By Jane Horwitz
Special to The Washington Post
Wednesday, November 14, 2007
The financially troubled African Continuum Theatre Company has lost its new artistic director, Benny Sato Ambush, before he was to begin the job full time.
Ambush stepped down as acting artistic director Oct. 30 but did not speak of his decision until after the board announced it last week. With the company suffering from what its chairman called a "cash flow crunch," the board also had recently decided to postpone its fall and winter shows and present a shortened spring season.
"The theater had announced a season it couldn't afford to launch without having a significant influx of new cash beyond the grant money it was expecting for the year," Ambush told Backstage, saying that it was he who called the problem to the board's attention. "That grant money was coming in too late. . . . It was a cash flow crisis, you bet."
Ambush, who said his relationship with African Continuum was always amicable, praised the board for doing "some really good and hard work" in coming to an understanding of the financial troubles.
He said he became aware of the problem last summer, when he began working part time for the company while still doing freelance directing gigs. If he had known about the finances before signing on with African Continuum, he said, "I would have stayed clear of the job."
He presented a proposal for "a different way of doing business" that he felt could solve the nonprofit company's financial woes, but the board did not act on it, Ambush said.
Board Chairman Rubie G. Coles said the proposal remains among alternatives under consideration. The board will announce "something definitive" about African Continuum's path by the end of the month, she said.
Although the board is disappointed about Ambush's resignation, Coles said, it remains convinced it can attract other qualified candidates.
"Our number one priority is to make sure that we are managing our finances well," Coles continued. "I think that we will survive this and that we are an important piece of the theater community here, and I still think it will be an attractive place for those artists in black theater."
"Losing Benny is a setback, because everybody was really excited about having him come to town," said African Continuum's original artistic director, Jennifer L. Nelson, who stepped down in August after 11 years. But, she added, "whether or not he's here is I don't think going to determine whether the company survives."
Nelson thinks the board's cancellation of the fall season was precipitous. The company weathered similar financial problems on her watch, she said, but it would cut budgets and keep producing -- though it sometimes involved her not taking a salary. "This is not an unusual situation, but for the people on the board who are essentially businesspeople . . . I think, frankly, they kind of panicked," she said.

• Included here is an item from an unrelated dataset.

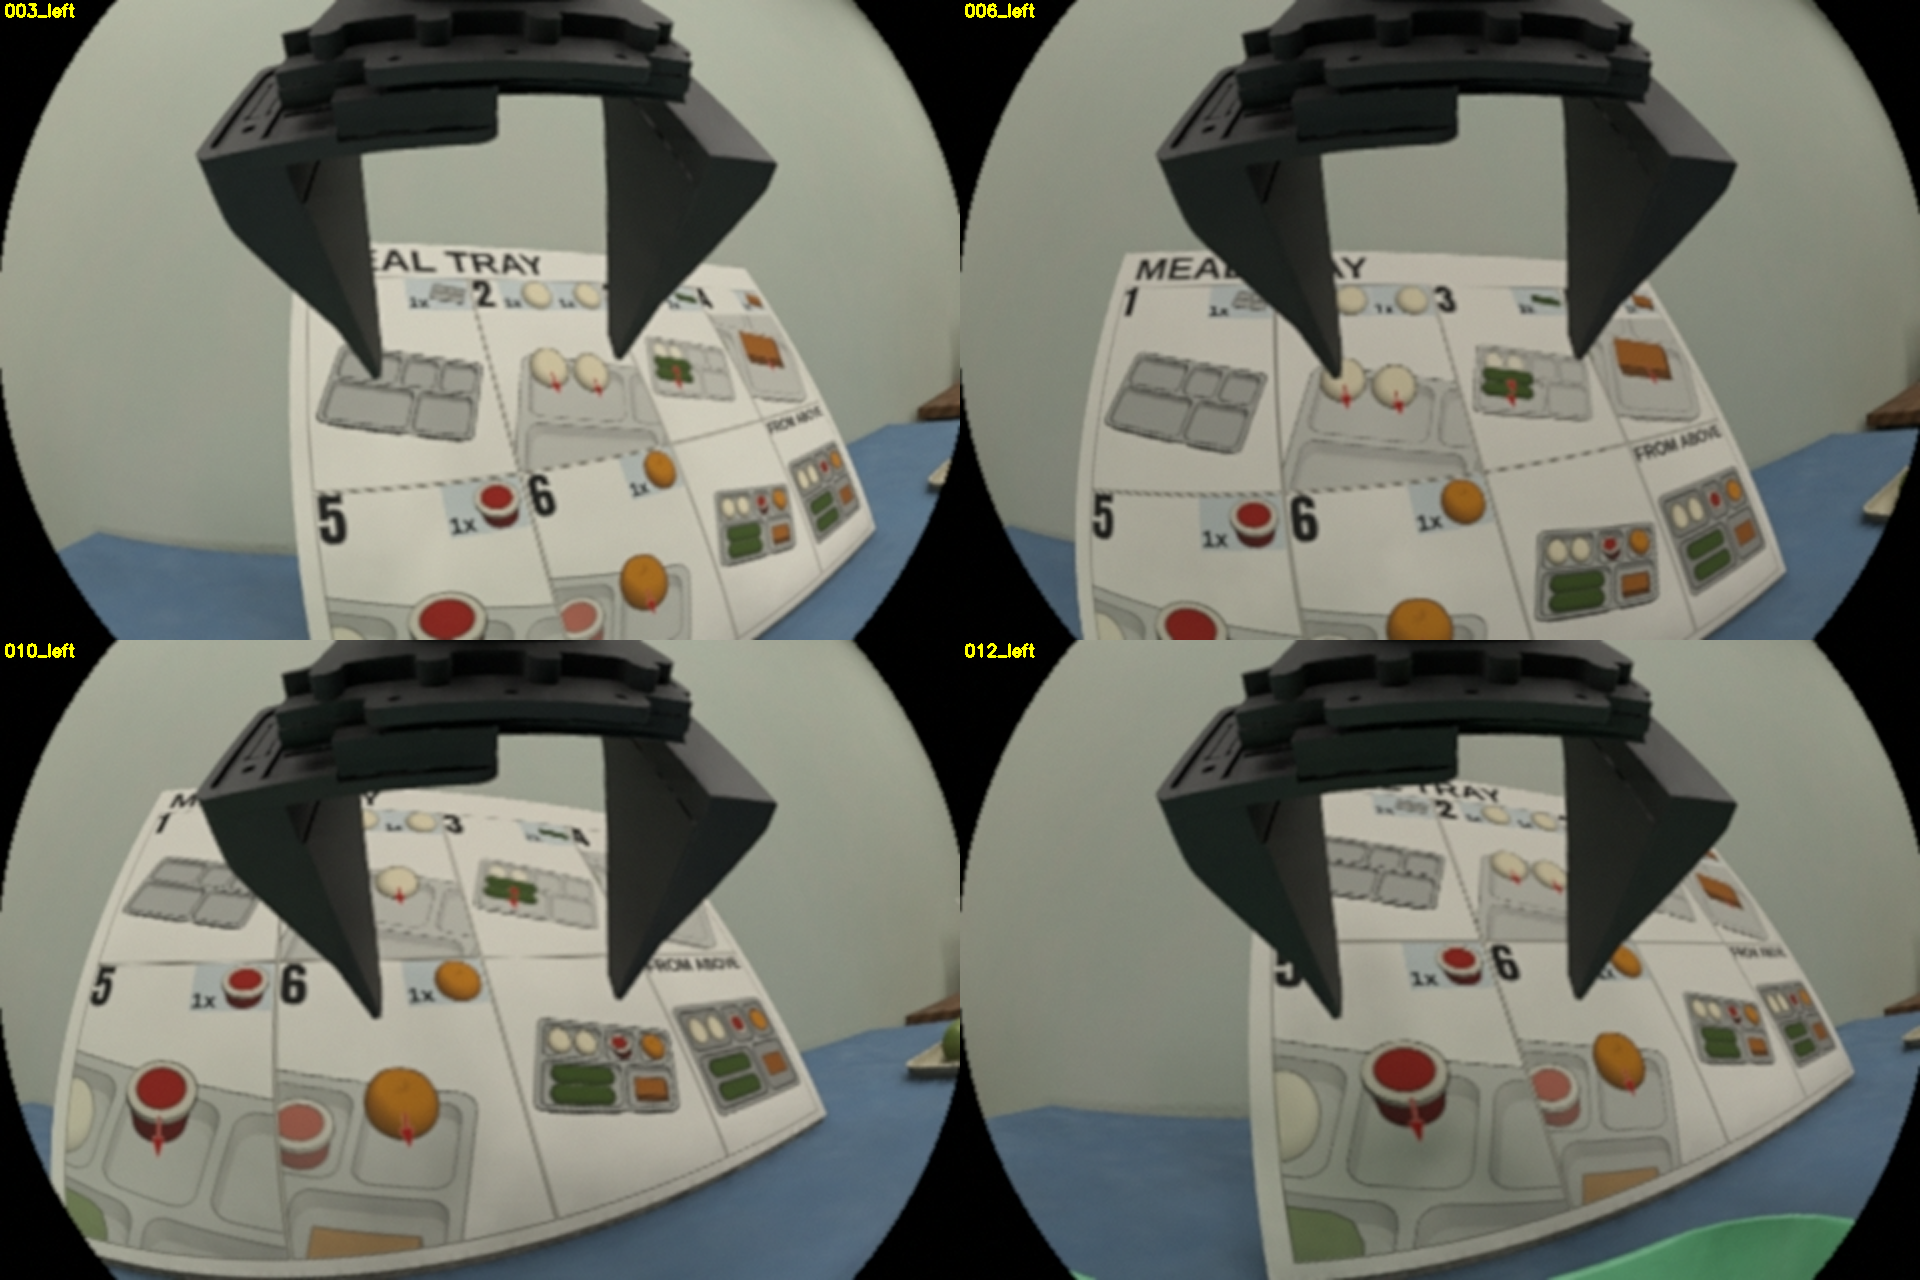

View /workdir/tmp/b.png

"I have to be optimistic about it," Nelson added. "If the community wants this organization to survive, if we're really serving a valuable function in the community, then there's a way out of it."
Ambush said he hopes African Continuum "can recover from the current situation and I hope they'll be around for a long time, and I wish them well."
'Tollbooth' StopFamed Broadway lyricist Sheldon Harnick is in town to tweak the stage adaptation of "The Phantom Tollbooth," Norton Juster's 1961 kid-lit classic. In the mid-1990s, Harnick collaborated with Juster on adapting the fable, and the late composer and violinist Arnold Black wrote the music. Harnick and Juster have been polishing it ever since.
"I hope that this gets done and people get to know Arnie's music," he says during a rehearsal at the Kennedy Center, where the world premiere of the show, using seven actors, runs in the Family Theater Friday through Dec. 16.
The award-winning wordsmith ("Fiddler on the Roof," "She Loves Me," "Fiorello) speaks fondly of the "quirkiness" of his friend's "Tollbooth" score. "There's incidental music that is unusual for a musical. It is whimsical, but sometimes odd," Harnick says.
Black, a onetime assistant concertmaster of the Baltimore Symphony and the National Symphony Orchestra, liked to add witty annotations, such as "stealthando," recalls Harnick, smiling.
The piece began as an opera for kids, but Harnick says the co-creators decided it would work better as a musical. He set about simplifying lyrics and cutting out recitative (sung dialogue). After Black's death in 2000, Harnick got permission from the composer's widow to pare the score and narrow the vocal ranges for music theater styles.
"If there is an American equivalent to 'Alice in Wonderland,' 'The Phantom Tollbooth' is it," Harnick says. In Juster's fantasy, a little boy, Milo, shakes off the doldrums when he rides his toy car through a magical tollbooth in his bedroom and travels to cities full of folk who are mad for math or wowed by words. Milo must escape demons and rescue the princesses Rhyme and Reason.
Writing lyrics for a children's piece requires a "more slender" vocabulary, Harnick says, but not one devoid of unusual words or ideas. When Milo encounters the lazy "Lethargarians," they sing, "From 4 to 6 we dawdle and delay, and put off 'til tomorrow what we could do today. At 6 we loaf, at 8 we dine, then it's off to bed at 9. Another vigorous, rigorous, rich full day in the dol-- , in the dol-- , in the doldrums!"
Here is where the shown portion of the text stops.